A Theoretical Investigation of Topological Phase Modulation in Carbide MXenes: Role of Image Potential States

Abstract MXenes have triggered great interests because of their potential applications. Depending on the exfoliation, MXenes can be terminated by O, F and OH groups. The properties of MXenes can be designed. Some F and O-terminated MXenes are predicted to be topological insulators (TIs). In OH-MXenes, the work-functions are significantly reduced. The image potential states (IPS), whose energies can be modulated by the interlayer distances, appear near the Fermi level. Based on the density functional theory, we study the electronic structures of the ordered double transition metal carbides multilayers M′2M”2C3(OH)2 (where M’ = V, Nb, Ta and M” = Ti, Zr, Hf) and investigate the role played by the IPS in the determination of the energy bands topology. For example, V2Ti2C3(OH)2 monolayer is a trivial semimetal. However, the layered V2Ti2C3(OH)2 becomes a strong TI by reducing the interlayer distance. In other words, the topological properties can be modulated.
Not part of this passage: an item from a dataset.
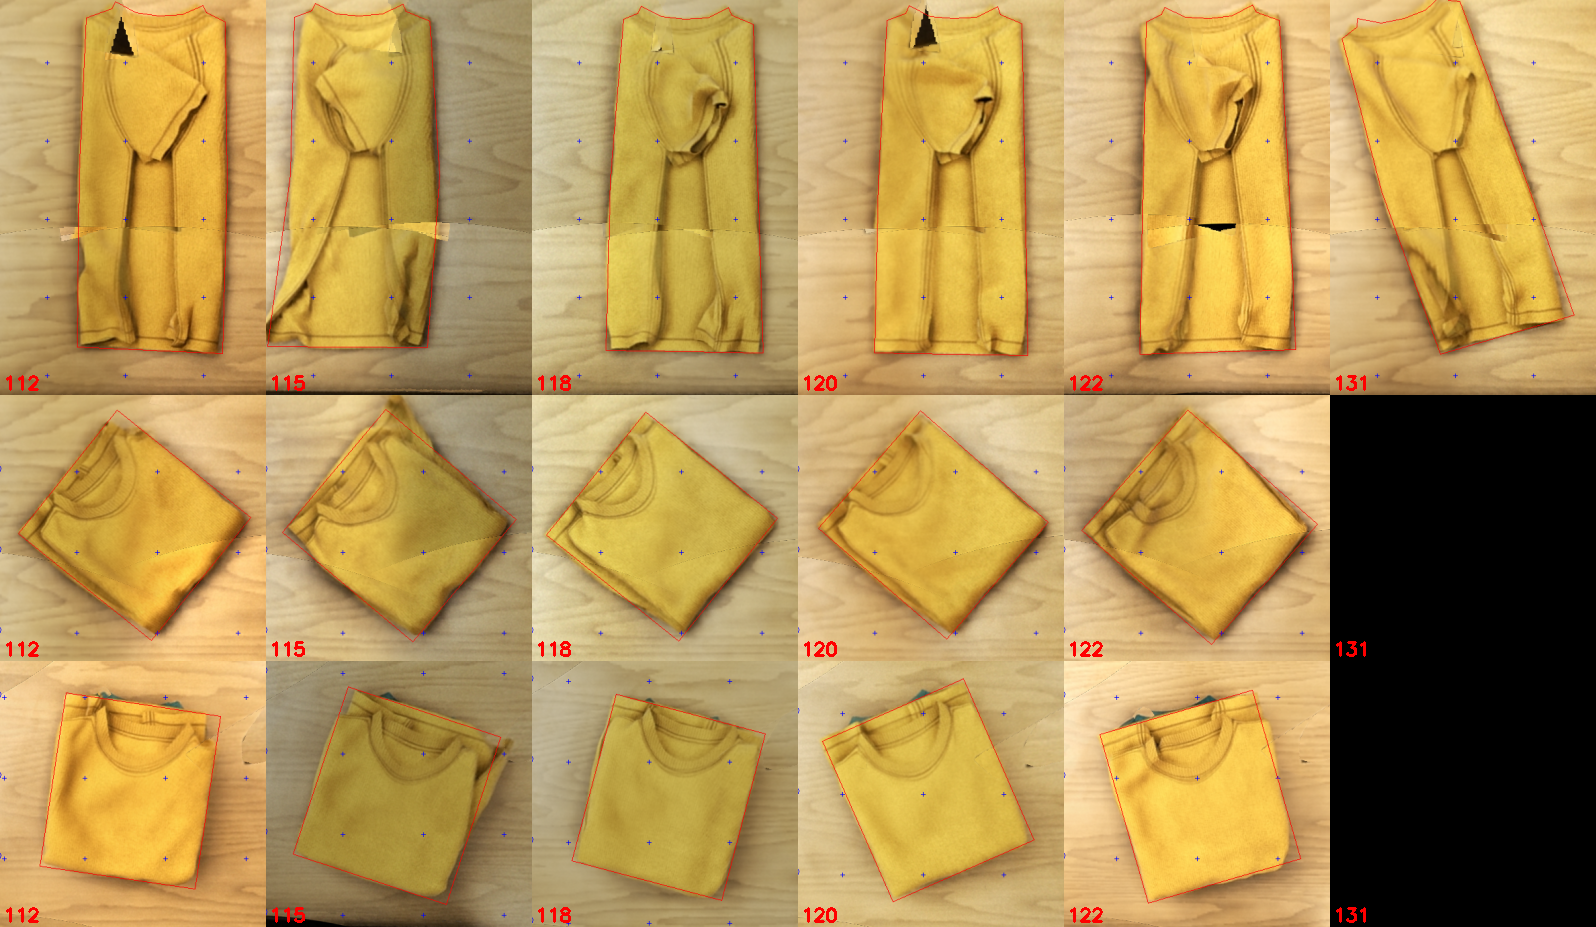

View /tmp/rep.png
A novel energy band conversion involving IPS is proposed. Although the successful synthesis of M′2M”2C3(OH)2 MXenes faces plenty of challenges, the revealing topological transition mechanism will be valid for other materials whose IPS are near the Fermi levels. We expect that our prediction can advance the applications of low work-function multilayers as the controllable TI devices.